L'hiver de 1833, et les instants de loisir que je pus dérober à mes études en 1834, furent consacrés à rédiger, à mettre au net et à décorer de vignettes le fameux compte rendu poétique de notre voyage, à l'imitation de l'Italie de Rogers. Les dessins, sur feuilles séparées, étaient collés dans les cahiers; beaucoup ont été enlevés depuis, d'autres y sont encore, mais les vers qui devaient les expliquer n'ont jamais été écrits, car mon inspiration était épuisée bien avant que nous eussions gagné les bords du Rhin. Cette folie inachevée est aux mains de Joanie, afin qu'elle ne puisse tomber que sous des yeux amis.
Mon père et ma mère, qui s'étaient enfin aperçus que le Dr Andrews ne pouvait pas plus me préparer à l'Université qu'aux devoirs du Haut Sacerdoce, m'envoyèrent comme externe à l'école du Rév. Thomas Dale, dans Grove Lane, non loin de Herne Hill. Chargé de mon sac de livres, je trottinais aux côtés de mon père qui me conduisait chaque matin après le déjeuner; je revenais pour le dîner d'une heure, n'ayant plus, le soir, qu'à préparer mes leçons du lendemain.
Dans ces conditions, je voyais peu mes camarades de classe, les deux fils de Mr Dale, Tom et James; et trois pensionnaires: le fils du colonel Matson, de Woolwich, le fils de l'alderman Key, de Denmark Hill, et un beau garçon plein d'entrain, Willoughby Jones, depuis Sir W..., qui vient de mourir, ce qui m'a fait beaucoup de peine.

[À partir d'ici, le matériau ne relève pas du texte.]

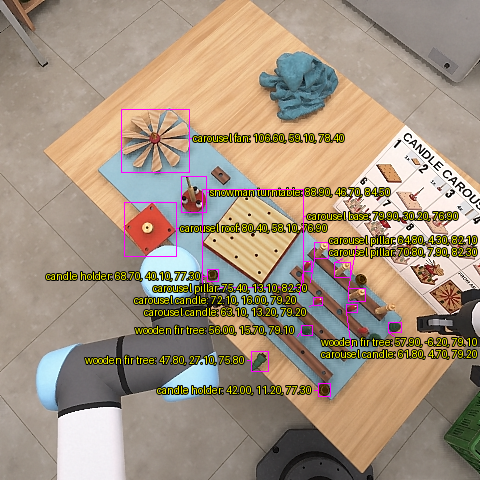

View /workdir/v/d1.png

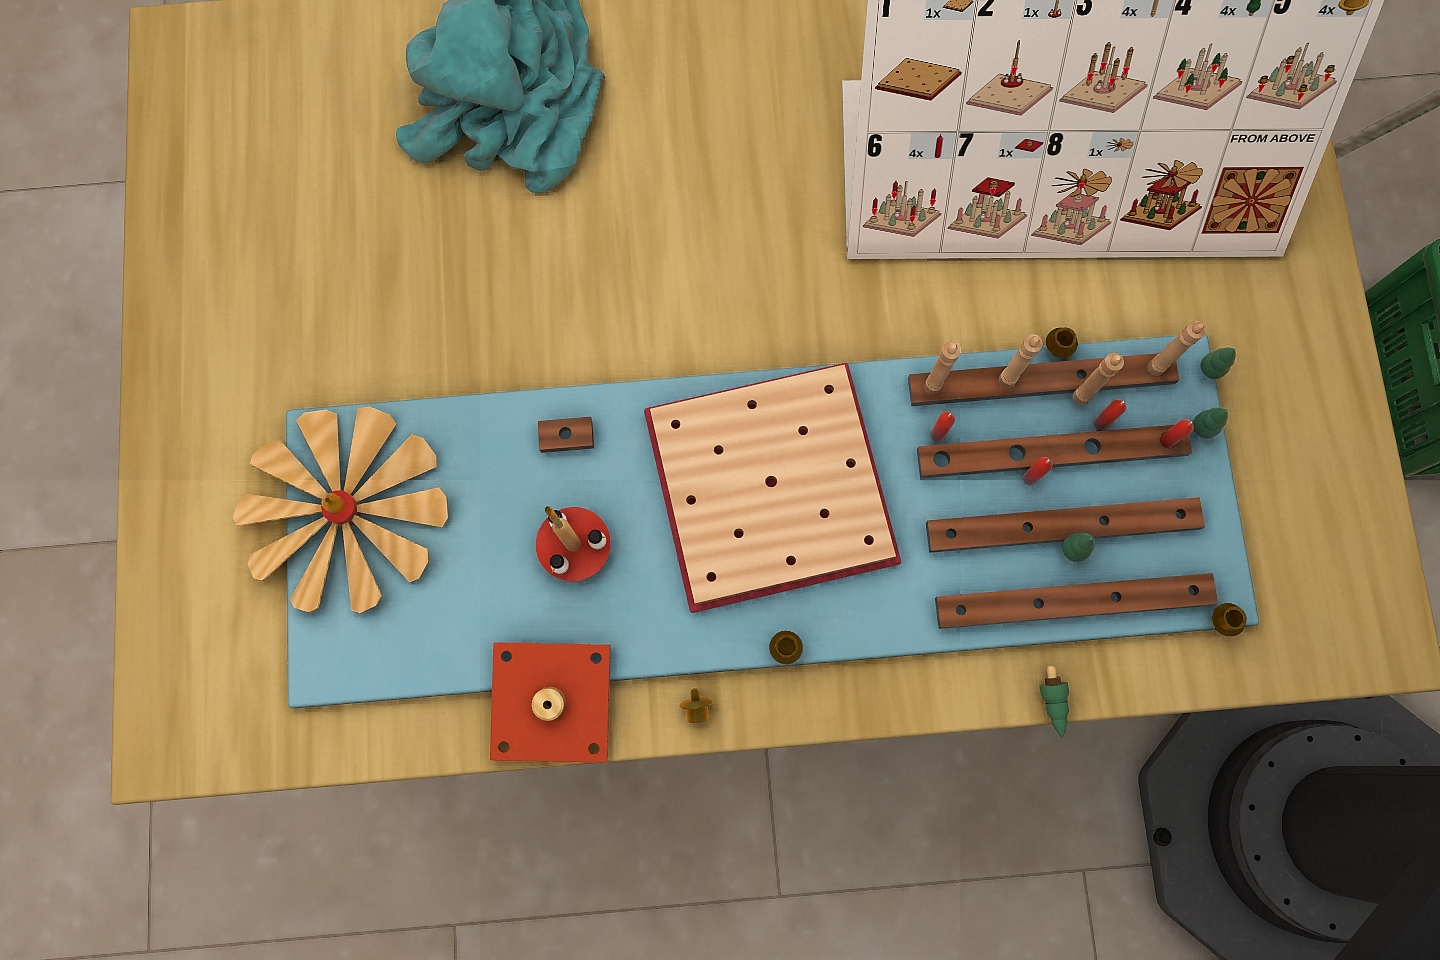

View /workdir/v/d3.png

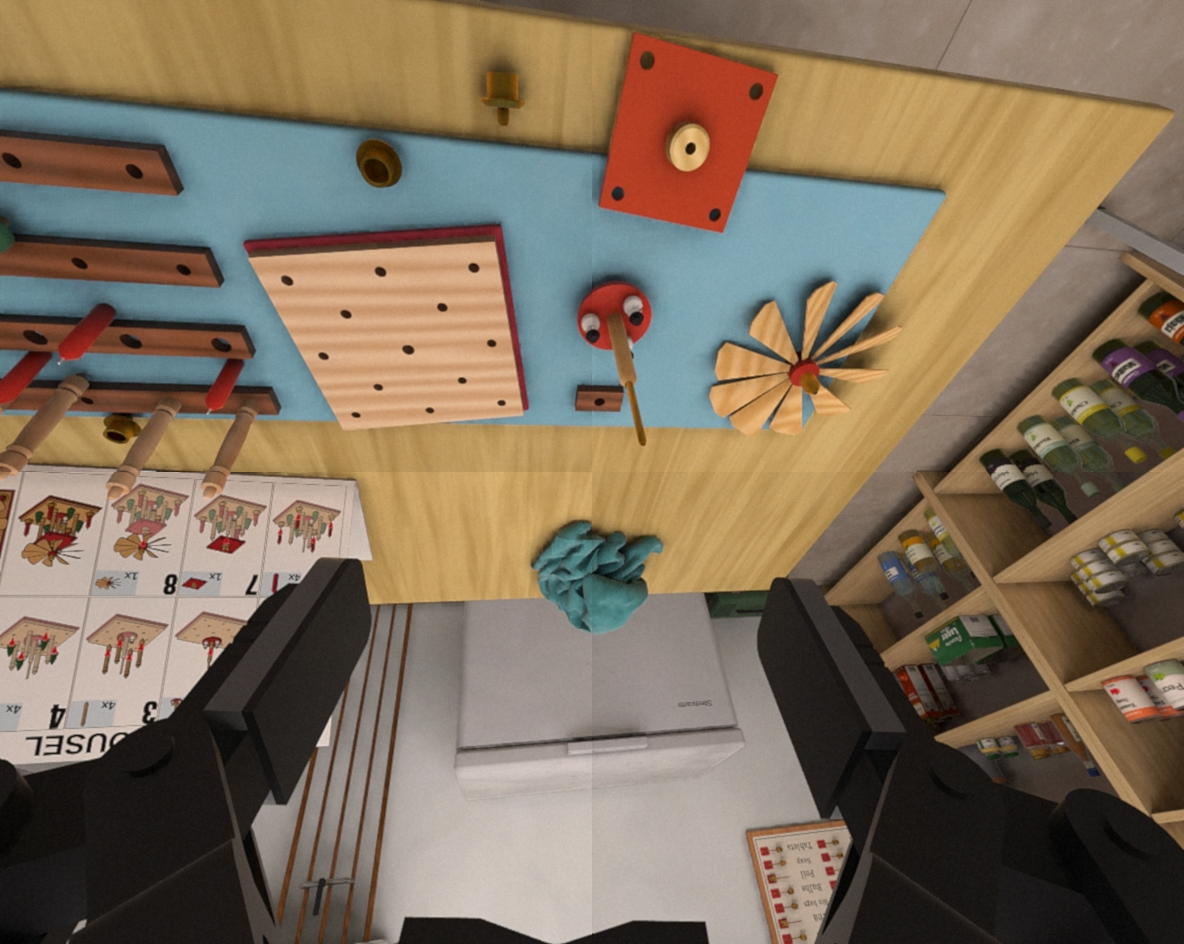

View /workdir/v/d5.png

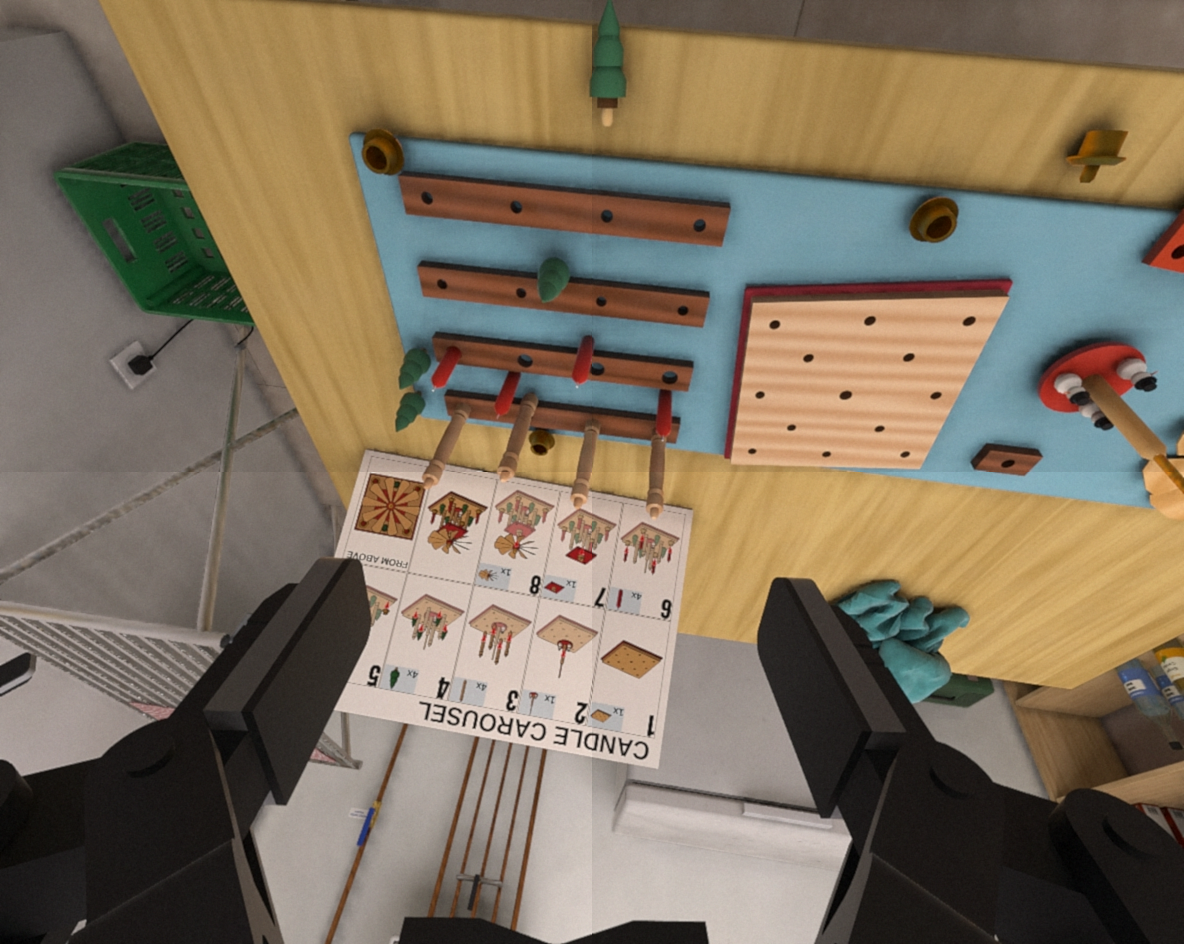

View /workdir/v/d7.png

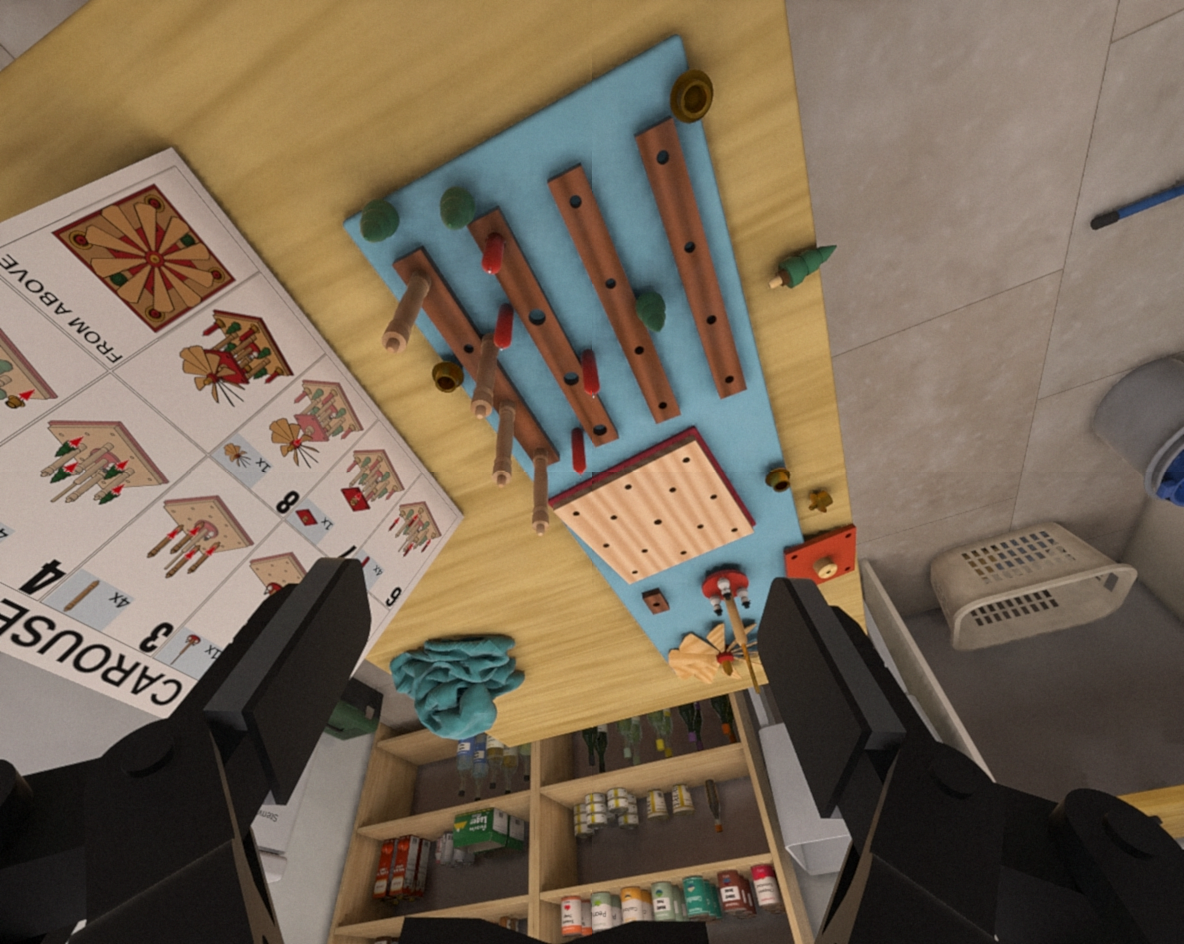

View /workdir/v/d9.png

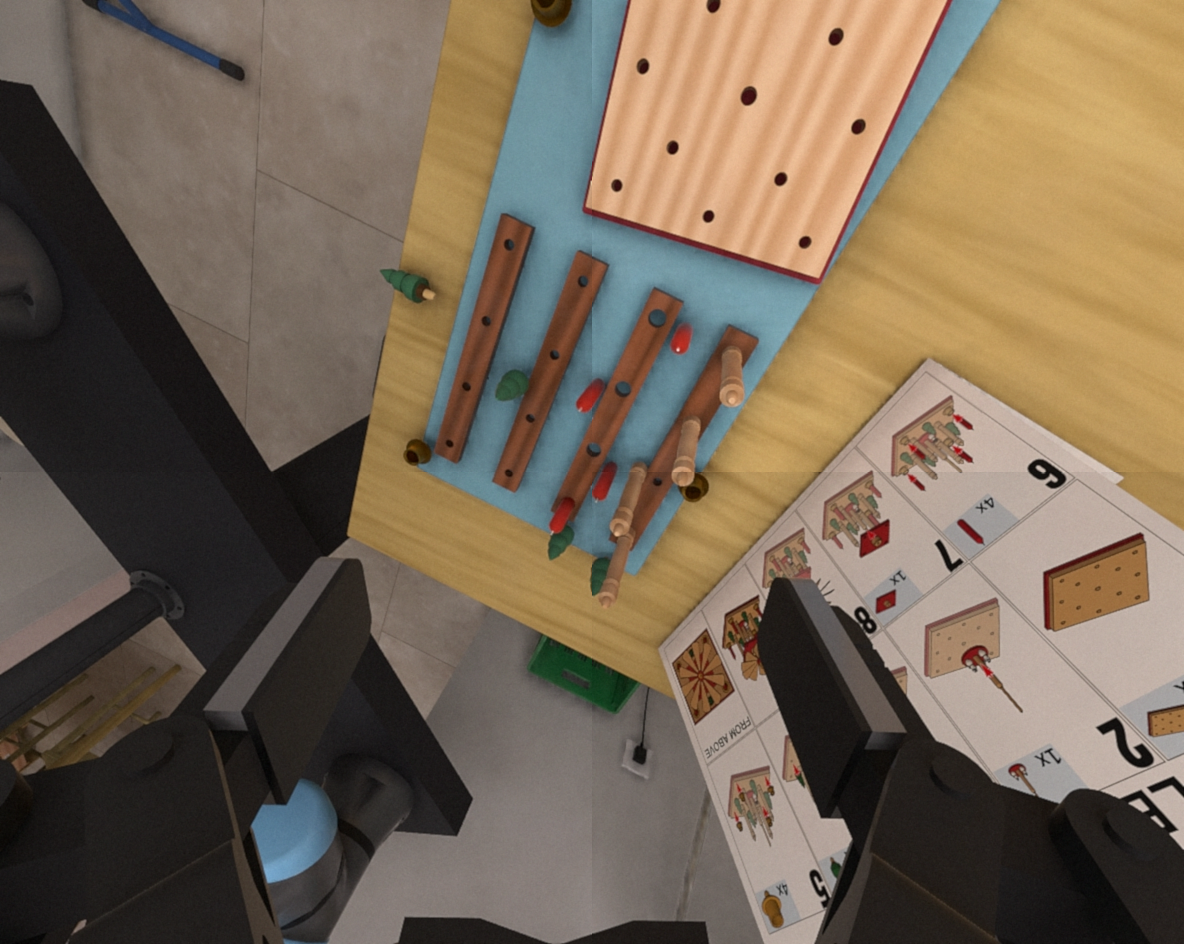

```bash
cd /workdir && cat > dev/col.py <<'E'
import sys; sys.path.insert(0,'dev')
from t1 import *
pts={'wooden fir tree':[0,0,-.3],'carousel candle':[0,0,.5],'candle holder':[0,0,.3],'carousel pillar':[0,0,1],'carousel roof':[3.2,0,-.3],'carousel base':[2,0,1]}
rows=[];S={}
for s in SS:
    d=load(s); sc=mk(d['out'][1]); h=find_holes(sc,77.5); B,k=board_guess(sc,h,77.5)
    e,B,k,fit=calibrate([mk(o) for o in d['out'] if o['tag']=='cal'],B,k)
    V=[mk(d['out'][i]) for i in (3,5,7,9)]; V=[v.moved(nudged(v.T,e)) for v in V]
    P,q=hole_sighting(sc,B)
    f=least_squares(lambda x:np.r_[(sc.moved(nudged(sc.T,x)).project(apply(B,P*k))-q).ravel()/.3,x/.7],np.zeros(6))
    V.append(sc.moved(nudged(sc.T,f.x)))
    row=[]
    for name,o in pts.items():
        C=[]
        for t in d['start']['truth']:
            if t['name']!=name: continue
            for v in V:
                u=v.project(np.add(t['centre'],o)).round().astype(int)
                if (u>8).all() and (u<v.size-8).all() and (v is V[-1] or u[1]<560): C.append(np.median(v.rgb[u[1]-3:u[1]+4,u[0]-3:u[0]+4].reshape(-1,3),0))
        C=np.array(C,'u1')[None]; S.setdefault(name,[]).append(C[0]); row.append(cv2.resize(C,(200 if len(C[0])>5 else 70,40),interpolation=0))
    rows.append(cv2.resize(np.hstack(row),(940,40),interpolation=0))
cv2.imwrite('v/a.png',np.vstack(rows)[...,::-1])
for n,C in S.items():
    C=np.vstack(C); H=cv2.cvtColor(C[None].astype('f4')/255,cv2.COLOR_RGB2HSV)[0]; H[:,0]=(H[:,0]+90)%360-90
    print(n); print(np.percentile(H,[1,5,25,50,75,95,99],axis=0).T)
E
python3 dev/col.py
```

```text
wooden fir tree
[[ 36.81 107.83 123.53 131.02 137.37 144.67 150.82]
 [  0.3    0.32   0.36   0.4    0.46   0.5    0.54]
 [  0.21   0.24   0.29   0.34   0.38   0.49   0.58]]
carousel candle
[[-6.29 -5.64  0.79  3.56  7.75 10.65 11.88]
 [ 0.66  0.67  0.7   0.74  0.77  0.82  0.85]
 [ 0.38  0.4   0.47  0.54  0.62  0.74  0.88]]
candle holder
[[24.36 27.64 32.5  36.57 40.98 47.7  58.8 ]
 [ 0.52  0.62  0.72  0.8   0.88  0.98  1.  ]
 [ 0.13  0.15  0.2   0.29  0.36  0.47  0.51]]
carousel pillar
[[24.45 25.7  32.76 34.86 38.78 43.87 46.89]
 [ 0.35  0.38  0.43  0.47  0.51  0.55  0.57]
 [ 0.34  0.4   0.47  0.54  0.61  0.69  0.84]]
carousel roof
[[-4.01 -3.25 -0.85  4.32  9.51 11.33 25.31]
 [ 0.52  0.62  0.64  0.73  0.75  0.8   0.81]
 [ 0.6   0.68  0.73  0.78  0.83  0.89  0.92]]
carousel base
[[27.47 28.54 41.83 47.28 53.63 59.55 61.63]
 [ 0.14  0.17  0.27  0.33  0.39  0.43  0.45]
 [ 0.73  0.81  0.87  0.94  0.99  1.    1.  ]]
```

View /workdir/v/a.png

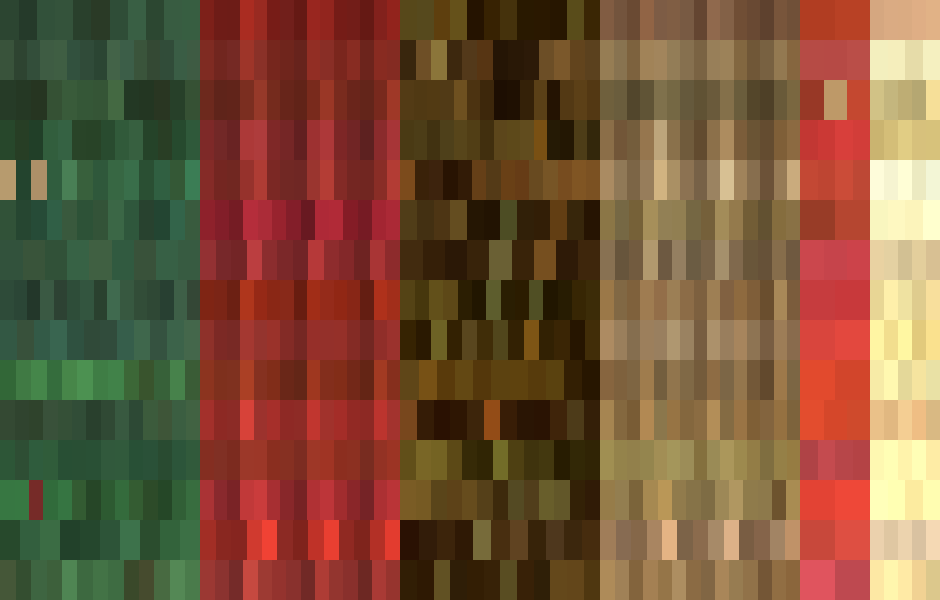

Je passais aux yeux de ces garçons pour un pur imbécile, et ils me traitaient, j'imagine, comme ils auraient traité une petite fille. Ils ne me rossaient pas, cela n'en valait pas la peine; ils ne me blaguaient pas non plus, ayant découvert, dès le premier jour, que la raillerie n'avait aucune prise sur moi. Le plus souvent, je ne comprenais pas ou, si je comprenais, je n'y attachais pas d'importance: la très haute idée que j'avais de ma valeur, dans le fond de mon cœur, me maintenait dans une sérénité inaltérable, me défendait contre toute appréciation défavorable, qu'elle vint d'un professeur ou d'un camarade. D'intelligence ouverte, aimant les livres, ayant de plus une mémoire prompte et sûre, je savais toujours admirablement mes leçons et, comme les autres élèves n'en apprenaient jamais que le moins possible, bien que je fusse très en retard sur beaucoup de points, j'avais presque toujours les meilleures notes. J'ai déjà raconté dans le premier chapitre de Fiction Fair and Foul que Mr Dale avait traité ma chère vieille grammaire latine si claire de «vieillerie écossaise». Ce geste, du même coup, m'éloigna à jamais de lui et, de ce jour, je n'appris les leçons qu'il me donnait que par devoir.
En même temps que je travaillais les lettres, j'étudiais les mathématiques avec un professeur que l'on avait découvert encore dans ce malencontreux Walworth. Mr Rowbotham était de tout point méritant, recommandable et instruit dans sa partie; aidé par sa femme, et bien qu'encombré d'enfants, il tenait une «Académie pour jeunes gens» non loin de «The Elephant and Castle» dans une de ces maisons qui étalent sur le bord de la route de Walworth une petite bande de gazon pelé derrière une grille de fer.